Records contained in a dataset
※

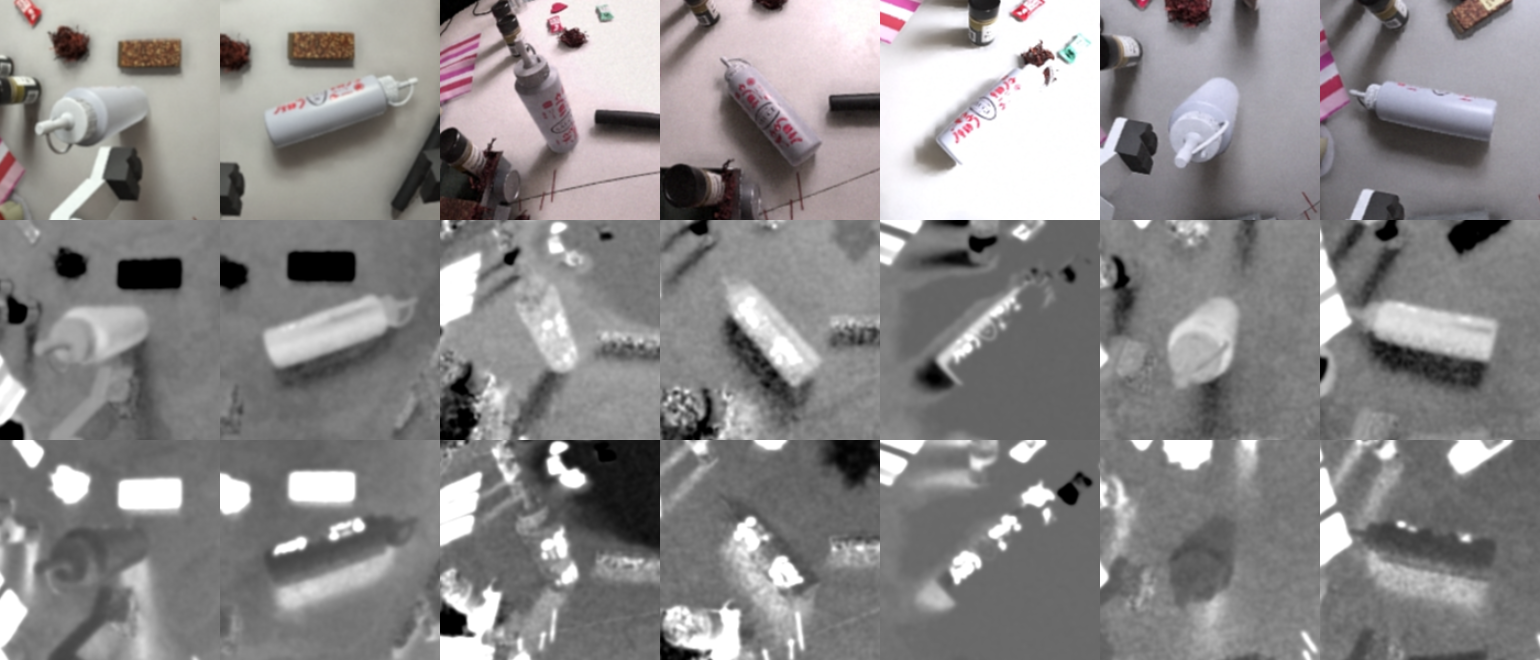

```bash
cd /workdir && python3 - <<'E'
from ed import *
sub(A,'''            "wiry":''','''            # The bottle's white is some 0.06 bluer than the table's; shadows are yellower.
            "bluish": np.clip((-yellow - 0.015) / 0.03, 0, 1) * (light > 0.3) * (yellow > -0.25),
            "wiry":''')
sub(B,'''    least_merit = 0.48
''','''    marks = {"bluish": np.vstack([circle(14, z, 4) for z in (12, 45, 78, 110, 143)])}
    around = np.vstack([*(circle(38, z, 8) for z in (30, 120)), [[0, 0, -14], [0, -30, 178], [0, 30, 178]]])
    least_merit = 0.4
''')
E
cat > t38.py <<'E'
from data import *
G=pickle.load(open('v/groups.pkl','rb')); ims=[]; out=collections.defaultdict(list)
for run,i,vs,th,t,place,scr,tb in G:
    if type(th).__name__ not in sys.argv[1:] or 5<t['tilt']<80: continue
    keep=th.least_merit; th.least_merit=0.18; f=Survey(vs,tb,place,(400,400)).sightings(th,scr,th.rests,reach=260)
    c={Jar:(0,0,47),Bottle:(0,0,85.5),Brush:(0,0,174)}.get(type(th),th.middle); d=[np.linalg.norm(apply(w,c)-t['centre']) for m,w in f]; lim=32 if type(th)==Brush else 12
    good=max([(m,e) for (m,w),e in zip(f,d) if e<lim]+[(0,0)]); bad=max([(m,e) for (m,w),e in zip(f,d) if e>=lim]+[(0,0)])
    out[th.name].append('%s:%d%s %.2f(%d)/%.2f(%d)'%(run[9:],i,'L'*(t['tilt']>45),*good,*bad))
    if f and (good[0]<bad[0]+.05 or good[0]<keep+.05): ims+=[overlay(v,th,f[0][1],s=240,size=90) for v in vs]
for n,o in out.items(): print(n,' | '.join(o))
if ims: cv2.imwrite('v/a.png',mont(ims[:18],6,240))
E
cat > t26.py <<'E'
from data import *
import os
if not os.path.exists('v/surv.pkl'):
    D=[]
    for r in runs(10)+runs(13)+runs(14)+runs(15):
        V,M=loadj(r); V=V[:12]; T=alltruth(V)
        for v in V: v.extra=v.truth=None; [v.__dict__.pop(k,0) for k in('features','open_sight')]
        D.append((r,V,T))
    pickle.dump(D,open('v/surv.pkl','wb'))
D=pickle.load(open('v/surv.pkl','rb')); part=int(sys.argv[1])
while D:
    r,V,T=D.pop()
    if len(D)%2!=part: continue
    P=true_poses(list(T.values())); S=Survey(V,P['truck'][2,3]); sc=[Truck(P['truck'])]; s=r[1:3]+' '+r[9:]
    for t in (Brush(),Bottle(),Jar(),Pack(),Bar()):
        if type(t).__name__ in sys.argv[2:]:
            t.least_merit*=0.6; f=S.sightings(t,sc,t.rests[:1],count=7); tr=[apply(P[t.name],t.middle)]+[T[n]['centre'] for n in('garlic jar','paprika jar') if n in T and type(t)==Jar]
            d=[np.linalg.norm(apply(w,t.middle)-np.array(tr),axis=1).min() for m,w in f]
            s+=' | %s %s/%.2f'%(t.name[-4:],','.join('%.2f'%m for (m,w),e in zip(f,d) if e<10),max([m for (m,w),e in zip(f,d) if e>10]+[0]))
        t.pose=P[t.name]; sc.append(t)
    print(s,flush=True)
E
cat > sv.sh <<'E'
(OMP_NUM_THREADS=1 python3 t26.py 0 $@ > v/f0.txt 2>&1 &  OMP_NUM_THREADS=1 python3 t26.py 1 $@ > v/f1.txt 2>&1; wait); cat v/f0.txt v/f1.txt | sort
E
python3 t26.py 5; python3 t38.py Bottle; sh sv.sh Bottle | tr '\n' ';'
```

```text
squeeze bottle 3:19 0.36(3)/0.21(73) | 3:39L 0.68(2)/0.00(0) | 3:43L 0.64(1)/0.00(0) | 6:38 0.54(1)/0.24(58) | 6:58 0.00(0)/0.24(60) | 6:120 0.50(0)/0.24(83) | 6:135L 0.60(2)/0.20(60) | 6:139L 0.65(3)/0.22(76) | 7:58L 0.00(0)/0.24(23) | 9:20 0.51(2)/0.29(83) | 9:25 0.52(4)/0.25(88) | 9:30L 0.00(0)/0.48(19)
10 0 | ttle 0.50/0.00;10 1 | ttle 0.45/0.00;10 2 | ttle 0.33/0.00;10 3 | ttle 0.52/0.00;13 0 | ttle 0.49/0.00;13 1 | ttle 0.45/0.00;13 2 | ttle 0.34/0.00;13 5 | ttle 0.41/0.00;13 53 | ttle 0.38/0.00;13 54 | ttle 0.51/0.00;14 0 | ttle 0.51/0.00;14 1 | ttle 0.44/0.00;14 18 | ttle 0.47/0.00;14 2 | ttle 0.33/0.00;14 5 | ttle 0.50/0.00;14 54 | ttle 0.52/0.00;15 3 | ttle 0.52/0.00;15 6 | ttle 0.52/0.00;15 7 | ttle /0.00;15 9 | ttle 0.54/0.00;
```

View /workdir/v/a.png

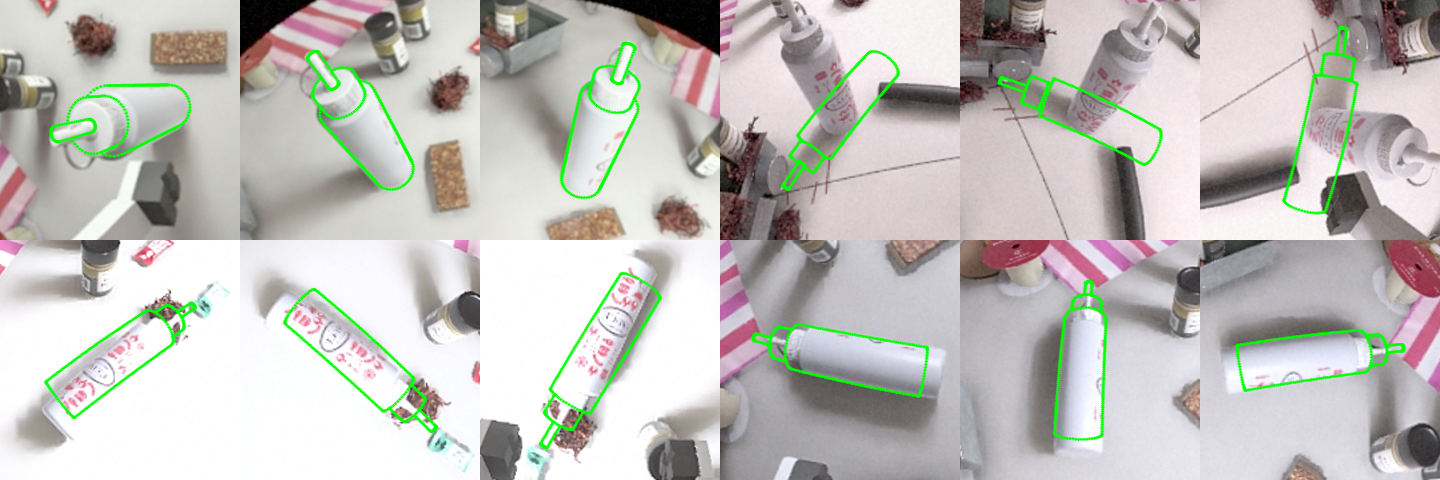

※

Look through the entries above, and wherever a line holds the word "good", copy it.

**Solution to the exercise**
    good=max([(m,e) for (m,w),e in zip(f,d) if e<lim]+[(0,0)]); bad=max([(m,e) for (m,w),e in zip(f,d) if e>=lim]+[(0,0)])
    out[th.name].append('%s:%d%s %.2f(%d)/%.2f(%d)'%(run[9:],i,'L'*(t['tilt']>45),*good,*bad))
    if f and (good[0]<bad[0]+.05 or good[0]<keep+.05): ims+=[overlay(v,th,f[0][1],s=240,size=90) for v in vs]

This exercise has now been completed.